The decision to file a lawsuit against Intersos and World Vision is a dramatic escalation.

Politicians or government bodies have sometimes been known to verbally target international organizations working in the refugee sector, or take unilateral action against them. Last year, Foreign Minister Gebran Bassil froze residency permits for UNHCR staff after alleging the organization had been discouraging refugees from returning to their homeland.

However, court action against NGOs is extremely rare. Ataya, the LRA’s lawyer, said that those responsible could receive a prison sentence.

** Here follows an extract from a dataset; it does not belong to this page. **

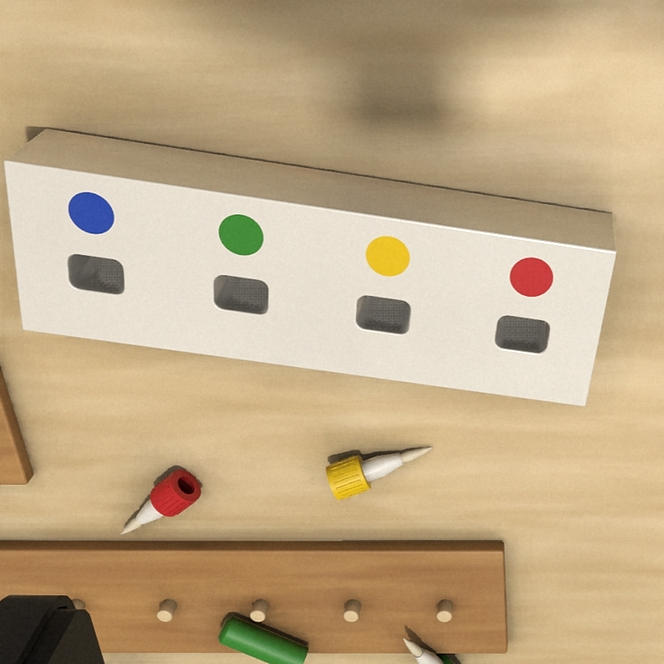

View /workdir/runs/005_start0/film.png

Ataya said that the targeting of NGOs was “part of the anti-pollution campaign that started a year and a half ago. This is one of the steps of the campaign, along with getting rid of factories and other factors polluting the river.”

The lawyer added that the LRA had sent memos to the NGOs requesting meetings prior to taking them to court, but they had not responded. “We have pictures and video evidence that World Vision and Intersos, which work in the Bekaa, brought the latrines,” he told The Daily Star. “We can’t just accuse the Syrians. Who brought the latrines? Who put them there?”

Sanaa Maalouf, external engagement director for World Vision, denied that the organization had received any official correspondence from the LRA. Nevertheless, she said, World Vision was cooperating fully with the case, but added the issue was “not as simple as communicated.”

Conceding that latrines had been known to overflow on occasion, Maalouf said this was sometimes outside the NGOs’ control. Landlords, she said, didn’t always allow the organization to rehabilitate latrines. “Sometimes, refugees have added pipes from the tanks of the latrines to the canal,. It’s not that this is done by the organization consciously.”